In order for an age to be calculated by the 40Ar/39Ar technique, the J parameter must be known. For the J to be determined, a standard of known age must be irradiated with the samples of unknown age. Because this (primary) standard ultimately cannot be determined by 40Ar/39Ar, it must be first determined by another isotopic dating method. The method most commonly used to date the primary standard is the conventional K/Ar technique. The primary standard must be a mineral that is homogeneous, abundant and easily dated by the K/Ar and 40Ar/39Ar methods. Traditionally, this primary standard has been a hornblende from the McClure Mountains, Colorado (a.k.a. MMhb-1). Once an accurate and precise age is determined for the primary standard, other minerals can be dated relative to it by the 40Ar/39Ar method. These secondary minerals are often more convenient to date by the 40Ar/39Ar technique (e.g. sanidine). However, while it is often easy to determine the age of the primary standard by the K/Ar method, it is difficult for different dating laboratories to agree on the final age. Likewise, because of heterogeneity problems with the MMhb-1 sample, the K/Ar ages are not always reproducible. This imprecision (and inaccuracy) is transferred to the secondary minerals used daily by the 40Ar/39Ar technique. Fortunately, other techniques are available to re-evaluate and test the absolute ages of the standards used by the 40Ar/39Ar technique. Some of these include other isotopic dating techniques (e.g. U/Pb) and the astronomical polarity time scale (APTS).
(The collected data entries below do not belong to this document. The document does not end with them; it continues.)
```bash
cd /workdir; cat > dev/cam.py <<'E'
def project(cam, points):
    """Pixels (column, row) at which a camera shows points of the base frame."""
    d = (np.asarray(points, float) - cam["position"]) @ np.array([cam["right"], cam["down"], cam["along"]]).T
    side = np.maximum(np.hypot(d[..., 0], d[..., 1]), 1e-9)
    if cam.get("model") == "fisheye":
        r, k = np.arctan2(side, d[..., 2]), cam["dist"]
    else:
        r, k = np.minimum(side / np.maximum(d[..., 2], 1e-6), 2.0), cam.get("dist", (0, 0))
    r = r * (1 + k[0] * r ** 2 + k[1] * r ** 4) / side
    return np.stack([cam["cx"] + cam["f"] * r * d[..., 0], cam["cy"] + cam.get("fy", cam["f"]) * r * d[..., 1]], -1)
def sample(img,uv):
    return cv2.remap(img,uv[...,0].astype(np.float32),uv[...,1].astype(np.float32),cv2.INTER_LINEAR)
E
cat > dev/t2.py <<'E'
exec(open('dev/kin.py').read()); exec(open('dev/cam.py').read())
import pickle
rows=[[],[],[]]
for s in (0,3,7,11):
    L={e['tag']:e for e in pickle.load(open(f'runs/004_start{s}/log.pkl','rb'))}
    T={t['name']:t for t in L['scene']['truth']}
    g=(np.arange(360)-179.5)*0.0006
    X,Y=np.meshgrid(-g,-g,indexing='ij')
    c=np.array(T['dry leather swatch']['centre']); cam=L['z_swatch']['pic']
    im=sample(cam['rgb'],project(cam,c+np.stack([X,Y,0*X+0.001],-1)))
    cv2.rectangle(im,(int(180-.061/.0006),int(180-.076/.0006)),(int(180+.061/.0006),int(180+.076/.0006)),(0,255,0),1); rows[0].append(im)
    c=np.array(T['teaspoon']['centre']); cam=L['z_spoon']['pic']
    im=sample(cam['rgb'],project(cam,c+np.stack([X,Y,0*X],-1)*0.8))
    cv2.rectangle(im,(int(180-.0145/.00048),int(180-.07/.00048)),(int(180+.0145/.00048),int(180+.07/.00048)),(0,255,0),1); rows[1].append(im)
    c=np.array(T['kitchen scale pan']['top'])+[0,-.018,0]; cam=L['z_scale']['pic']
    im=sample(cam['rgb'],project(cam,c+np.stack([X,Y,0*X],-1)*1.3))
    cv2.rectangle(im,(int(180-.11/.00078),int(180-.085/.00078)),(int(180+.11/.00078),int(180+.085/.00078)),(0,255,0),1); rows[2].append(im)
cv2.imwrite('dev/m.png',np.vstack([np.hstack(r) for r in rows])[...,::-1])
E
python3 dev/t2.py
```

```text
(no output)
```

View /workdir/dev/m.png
Another issue affecting the ultimate precision and accuracy of the 40Ar/39Ar technique is the uncertainty in the decay constants for 40K. This uncertainty results from 1) the branched decay scheme of 40K and 2) the long half-life of 40K (1.25 billion years). As technology advances, it is likely that the decay constants used in the 40Ar/39Ar age equation will become continually more refined allowing much more accurate and precise ages to be determined.
Because the J value is extrapolated from a standard to an unknown, the accuracy and precision on that J value is critical. J value uncertainty can be minimized by constraining the geometry of the standard relative to the unknown, both vertically and horizontally. The NMGRL does this by irradiating samples in machined aluminum disks where standards and unknowns alternate every other position. J error can also be reduced by analyzing more flux monitor aliquots per standard location.
The affects of irradiation on potassium-bearing rocks/minerals can sometimes result in anomalously old apparent ages. This is caused by the net loss of 39ArK from the sample by recoil (the kinetic energy imparted on a 39ArK atom by the emission of a proton during the (n,p) reaction). Recoil is likely in every potassium-bearing sample, but only becomes a significant problem with very fine grained minerals (e.g. clays) and glass. For multi-phase samples such as basaltic wholerocks, 39ArK redistribution may be more of a problem than net 39ArK loss. In this case, 39Ar may recoil out of a low-temperature, high-potassium mineral (e.g. K-feldspar) into a high-temperature, low potassium mineral (e.g. pyroxene). Such a phenomenon would great affect the shape of the age spectrum.
- McDougall, I., and Harrison, T.M., 1999, Geochronology and thermochronology by the 40Ar/39Ar method: New York, Oxford University Press, xii, 269 p.